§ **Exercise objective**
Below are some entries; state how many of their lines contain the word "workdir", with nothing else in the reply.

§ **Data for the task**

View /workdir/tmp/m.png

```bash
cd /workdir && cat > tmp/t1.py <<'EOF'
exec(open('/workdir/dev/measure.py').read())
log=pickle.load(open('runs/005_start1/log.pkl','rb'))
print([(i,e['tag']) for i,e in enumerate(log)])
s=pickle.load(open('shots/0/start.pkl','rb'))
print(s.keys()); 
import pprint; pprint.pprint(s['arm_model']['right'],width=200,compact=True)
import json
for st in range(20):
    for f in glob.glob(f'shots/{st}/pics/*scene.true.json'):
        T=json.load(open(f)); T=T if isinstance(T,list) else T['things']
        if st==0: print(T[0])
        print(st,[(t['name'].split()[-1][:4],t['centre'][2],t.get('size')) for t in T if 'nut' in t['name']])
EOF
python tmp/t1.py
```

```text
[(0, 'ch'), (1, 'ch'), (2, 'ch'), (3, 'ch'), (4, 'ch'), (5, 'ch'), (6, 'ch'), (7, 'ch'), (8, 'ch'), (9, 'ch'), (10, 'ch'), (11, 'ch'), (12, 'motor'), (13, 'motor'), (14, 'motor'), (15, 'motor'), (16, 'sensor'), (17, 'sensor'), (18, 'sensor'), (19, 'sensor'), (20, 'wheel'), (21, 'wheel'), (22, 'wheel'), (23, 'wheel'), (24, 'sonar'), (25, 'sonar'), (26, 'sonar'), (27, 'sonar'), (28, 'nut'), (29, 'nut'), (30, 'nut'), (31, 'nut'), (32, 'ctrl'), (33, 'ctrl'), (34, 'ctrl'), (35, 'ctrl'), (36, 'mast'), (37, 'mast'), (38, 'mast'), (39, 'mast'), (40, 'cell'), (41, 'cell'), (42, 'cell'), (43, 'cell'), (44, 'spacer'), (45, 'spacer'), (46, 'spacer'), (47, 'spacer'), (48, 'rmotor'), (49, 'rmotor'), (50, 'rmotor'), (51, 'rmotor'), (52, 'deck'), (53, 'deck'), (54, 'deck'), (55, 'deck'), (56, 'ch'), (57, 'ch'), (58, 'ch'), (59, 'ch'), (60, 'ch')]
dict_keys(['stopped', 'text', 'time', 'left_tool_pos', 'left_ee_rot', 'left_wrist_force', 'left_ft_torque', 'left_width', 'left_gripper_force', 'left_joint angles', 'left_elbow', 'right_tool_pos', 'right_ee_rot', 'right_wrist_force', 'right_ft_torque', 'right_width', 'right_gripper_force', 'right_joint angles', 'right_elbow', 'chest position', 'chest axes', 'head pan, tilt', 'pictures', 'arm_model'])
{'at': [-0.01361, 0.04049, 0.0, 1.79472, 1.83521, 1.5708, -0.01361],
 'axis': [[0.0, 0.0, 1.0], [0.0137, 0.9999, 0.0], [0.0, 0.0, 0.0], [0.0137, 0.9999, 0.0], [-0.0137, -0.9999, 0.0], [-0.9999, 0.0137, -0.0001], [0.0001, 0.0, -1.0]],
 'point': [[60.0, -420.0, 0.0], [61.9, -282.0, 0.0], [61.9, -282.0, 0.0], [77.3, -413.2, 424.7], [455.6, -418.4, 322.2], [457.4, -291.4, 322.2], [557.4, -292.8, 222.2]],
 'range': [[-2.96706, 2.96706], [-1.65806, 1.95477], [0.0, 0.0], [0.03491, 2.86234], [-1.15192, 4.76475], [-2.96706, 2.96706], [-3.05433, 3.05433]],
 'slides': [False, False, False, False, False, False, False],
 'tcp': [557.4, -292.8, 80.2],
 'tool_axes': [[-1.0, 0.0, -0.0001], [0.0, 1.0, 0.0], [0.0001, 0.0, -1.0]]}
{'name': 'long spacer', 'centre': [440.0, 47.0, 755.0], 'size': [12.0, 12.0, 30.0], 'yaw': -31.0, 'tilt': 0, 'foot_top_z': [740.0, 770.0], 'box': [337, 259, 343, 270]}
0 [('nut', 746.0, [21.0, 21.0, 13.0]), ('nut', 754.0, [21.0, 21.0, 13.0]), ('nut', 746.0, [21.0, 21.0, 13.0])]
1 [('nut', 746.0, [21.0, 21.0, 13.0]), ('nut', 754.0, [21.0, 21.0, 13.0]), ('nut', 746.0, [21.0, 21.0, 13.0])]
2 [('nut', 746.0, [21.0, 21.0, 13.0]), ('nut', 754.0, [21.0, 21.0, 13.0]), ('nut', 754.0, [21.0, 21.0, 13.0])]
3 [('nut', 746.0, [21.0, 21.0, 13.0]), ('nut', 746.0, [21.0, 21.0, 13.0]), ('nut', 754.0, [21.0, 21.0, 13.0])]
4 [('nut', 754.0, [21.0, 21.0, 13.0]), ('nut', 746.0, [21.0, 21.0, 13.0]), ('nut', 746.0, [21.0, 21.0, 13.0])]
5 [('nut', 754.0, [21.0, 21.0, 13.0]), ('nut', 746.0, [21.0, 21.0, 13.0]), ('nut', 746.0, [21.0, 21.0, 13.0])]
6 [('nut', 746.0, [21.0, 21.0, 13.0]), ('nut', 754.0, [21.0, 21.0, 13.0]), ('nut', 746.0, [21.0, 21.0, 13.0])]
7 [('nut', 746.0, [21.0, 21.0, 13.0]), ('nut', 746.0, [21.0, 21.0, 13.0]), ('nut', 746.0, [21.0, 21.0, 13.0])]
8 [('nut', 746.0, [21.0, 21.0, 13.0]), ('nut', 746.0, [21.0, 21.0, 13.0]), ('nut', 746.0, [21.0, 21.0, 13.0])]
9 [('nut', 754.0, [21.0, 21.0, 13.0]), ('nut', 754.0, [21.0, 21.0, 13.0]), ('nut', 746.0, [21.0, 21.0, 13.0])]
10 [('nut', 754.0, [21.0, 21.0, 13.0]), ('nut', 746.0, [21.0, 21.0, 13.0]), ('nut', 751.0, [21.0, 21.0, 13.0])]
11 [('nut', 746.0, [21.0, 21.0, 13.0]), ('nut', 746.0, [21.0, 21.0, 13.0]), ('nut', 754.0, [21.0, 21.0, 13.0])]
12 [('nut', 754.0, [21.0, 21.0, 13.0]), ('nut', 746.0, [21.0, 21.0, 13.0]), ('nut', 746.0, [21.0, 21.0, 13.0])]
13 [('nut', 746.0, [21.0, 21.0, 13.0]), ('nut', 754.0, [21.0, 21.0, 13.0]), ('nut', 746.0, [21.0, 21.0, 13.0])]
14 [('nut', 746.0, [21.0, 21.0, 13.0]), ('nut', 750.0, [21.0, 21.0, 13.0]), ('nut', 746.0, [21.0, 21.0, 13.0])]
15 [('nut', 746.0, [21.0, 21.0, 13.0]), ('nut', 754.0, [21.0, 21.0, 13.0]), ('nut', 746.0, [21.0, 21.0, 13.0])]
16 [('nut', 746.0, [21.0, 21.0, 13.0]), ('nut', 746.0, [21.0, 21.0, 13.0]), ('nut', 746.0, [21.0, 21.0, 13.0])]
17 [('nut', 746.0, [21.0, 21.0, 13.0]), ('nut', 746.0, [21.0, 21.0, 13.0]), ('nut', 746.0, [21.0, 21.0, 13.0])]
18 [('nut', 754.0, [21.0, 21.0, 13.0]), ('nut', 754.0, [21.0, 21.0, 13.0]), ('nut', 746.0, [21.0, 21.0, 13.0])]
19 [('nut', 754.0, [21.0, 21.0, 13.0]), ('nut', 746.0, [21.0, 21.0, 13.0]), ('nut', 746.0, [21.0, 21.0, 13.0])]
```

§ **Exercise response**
3